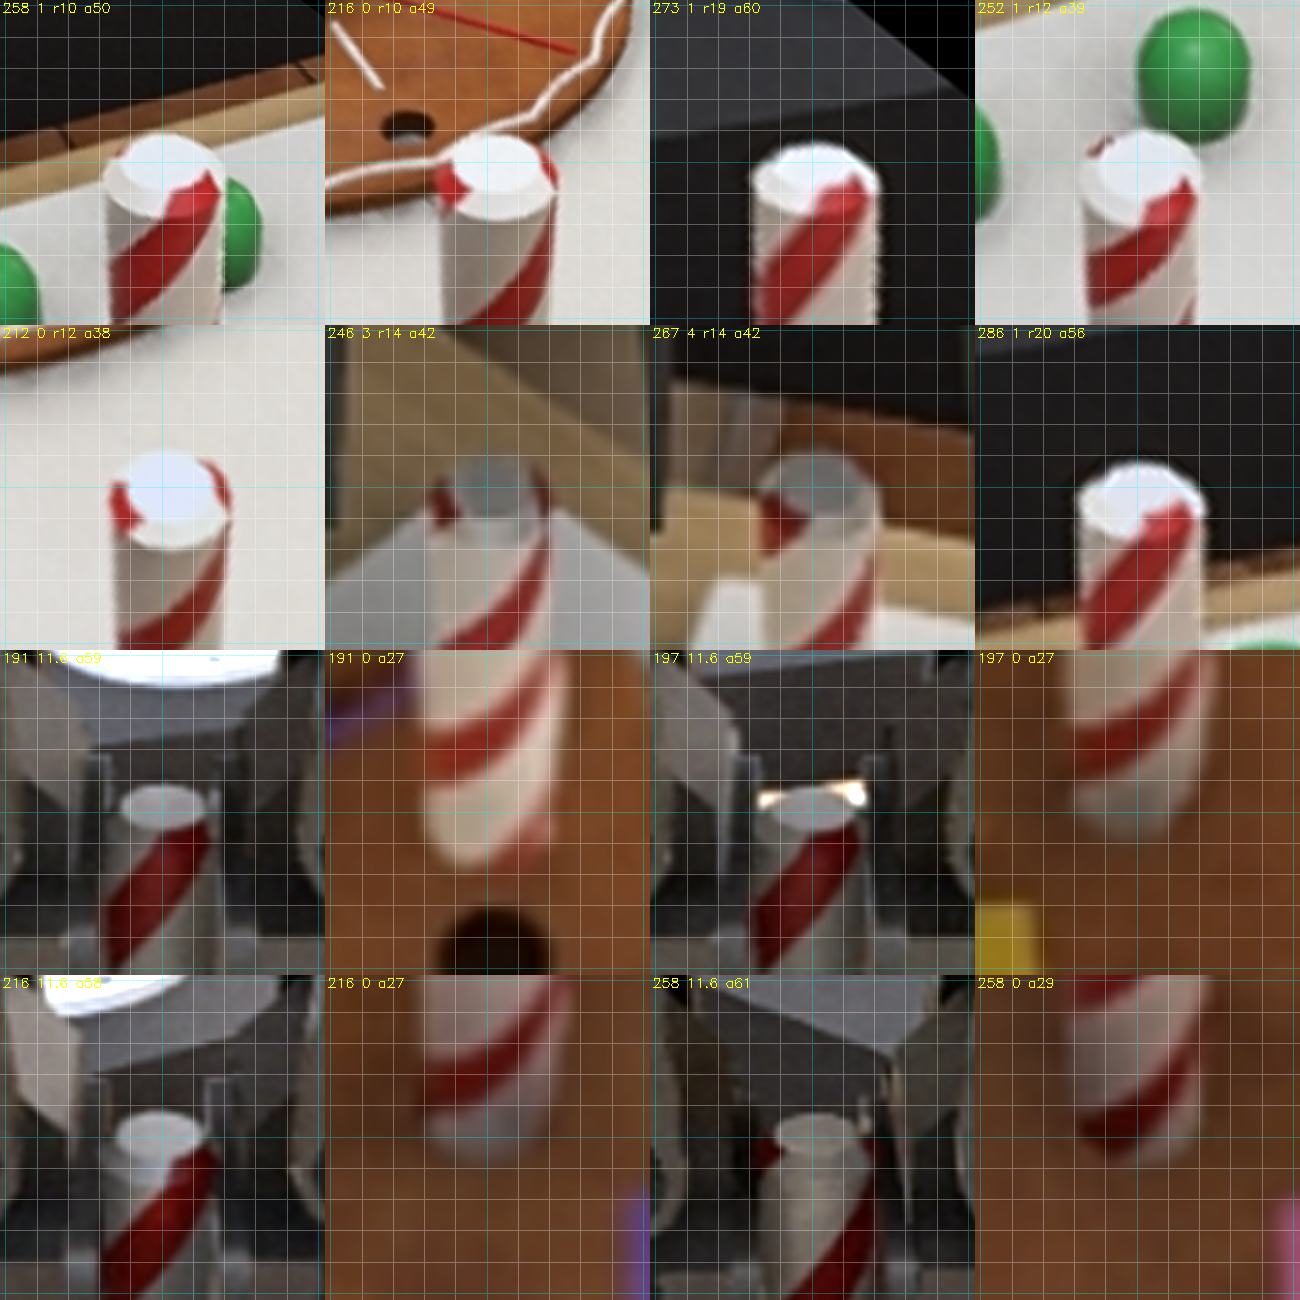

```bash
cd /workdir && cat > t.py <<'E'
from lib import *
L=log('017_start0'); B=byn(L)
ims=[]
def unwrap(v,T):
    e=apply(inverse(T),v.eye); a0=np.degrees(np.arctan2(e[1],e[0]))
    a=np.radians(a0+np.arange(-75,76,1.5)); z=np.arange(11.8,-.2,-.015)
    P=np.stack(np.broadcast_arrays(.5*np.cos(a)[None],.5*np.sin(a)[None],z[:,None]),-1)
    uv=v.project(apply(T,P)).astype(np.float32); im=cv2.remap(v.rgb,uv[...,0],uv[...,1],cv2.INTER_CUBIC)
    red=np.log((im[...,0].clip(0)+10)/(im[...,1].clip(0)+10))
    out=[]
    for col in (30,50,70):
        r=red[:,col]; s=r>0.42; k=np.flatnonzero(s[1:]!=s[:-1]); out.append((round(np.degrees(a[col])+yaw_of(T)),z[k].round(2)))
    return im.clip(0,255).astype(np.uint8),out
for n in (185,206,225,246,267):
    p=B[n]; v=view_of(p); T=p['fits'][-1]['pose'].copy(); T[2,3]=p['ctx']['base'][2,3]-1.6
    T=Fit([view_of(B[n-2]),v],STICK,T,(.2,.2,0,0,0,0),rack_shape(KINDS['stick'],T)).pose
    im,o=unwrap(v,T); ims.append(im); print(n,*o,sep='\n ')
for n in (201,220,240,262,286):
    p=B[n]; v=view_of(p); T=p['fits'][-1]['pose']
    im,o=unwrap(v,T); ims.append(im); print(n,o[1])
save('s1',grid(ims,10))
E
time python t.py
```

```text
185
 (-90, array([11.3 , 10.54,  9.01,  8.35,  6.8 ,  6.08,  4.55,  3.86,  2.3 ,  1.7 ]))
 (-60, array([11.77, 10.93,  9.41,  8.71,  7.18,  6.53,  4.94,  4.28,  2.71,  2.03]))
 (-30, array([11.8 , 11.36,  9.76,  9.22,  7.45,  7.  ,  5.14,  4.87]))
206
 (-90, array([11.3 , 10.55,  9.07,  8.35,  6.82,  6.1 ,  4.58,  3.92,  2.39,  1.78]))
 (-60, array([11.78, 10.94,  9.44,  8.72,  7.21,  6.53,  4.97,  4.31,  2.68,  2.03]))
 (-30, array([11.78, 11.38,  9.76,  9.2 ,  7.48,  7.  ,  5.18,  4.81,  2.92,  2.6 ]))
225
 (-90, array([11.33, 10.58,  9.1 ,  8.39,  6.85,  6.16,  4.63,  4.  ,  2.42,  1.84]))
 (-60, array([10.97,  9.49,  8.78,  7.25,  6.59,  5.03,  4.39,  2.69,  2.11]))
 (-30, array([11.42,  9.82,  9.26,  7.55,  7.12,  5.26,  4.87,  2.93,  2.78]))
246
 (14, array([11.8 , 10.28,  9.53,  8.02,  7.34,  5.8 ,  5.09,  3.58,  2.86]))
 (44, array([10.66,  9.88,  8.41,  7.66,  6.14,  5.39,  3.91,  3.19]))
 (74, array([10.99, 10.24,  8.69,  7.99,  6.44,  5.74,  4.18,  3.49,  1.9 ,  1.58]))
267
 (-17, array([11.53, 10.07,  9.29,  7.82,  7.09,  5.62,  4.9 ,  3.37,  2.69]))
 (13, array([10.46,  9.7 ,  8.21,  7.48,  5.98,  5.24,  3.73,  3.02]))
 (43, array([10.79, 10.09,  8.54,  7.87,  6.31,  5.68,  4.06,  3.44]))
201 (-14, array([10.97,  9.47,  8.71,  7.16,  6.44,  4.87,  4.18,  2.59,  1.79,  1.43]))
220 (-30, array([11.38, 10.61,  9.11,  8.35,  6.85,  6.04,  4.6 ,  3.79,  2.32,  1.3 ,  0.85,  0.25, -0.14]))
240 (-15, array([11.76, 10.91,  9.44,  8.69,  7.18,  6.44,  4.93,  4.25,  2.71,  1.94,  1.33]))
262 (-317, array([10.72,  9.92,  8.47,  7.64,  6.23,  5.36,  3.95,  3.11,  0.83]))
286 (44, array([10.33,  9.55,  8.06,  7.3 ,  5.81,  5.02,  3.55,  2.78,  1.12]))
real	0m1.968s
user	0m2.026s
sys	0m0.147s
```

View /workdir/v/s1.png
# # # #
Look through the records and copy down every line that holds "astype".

    uv=v.project(apply(T,P)).astype(np.float32); im=cv2.remap(v.rgb,uv[...,0],uv[...,1],cv2.INTER_CUBIC)
    return im.clip(0,255).astype(np.uint8),out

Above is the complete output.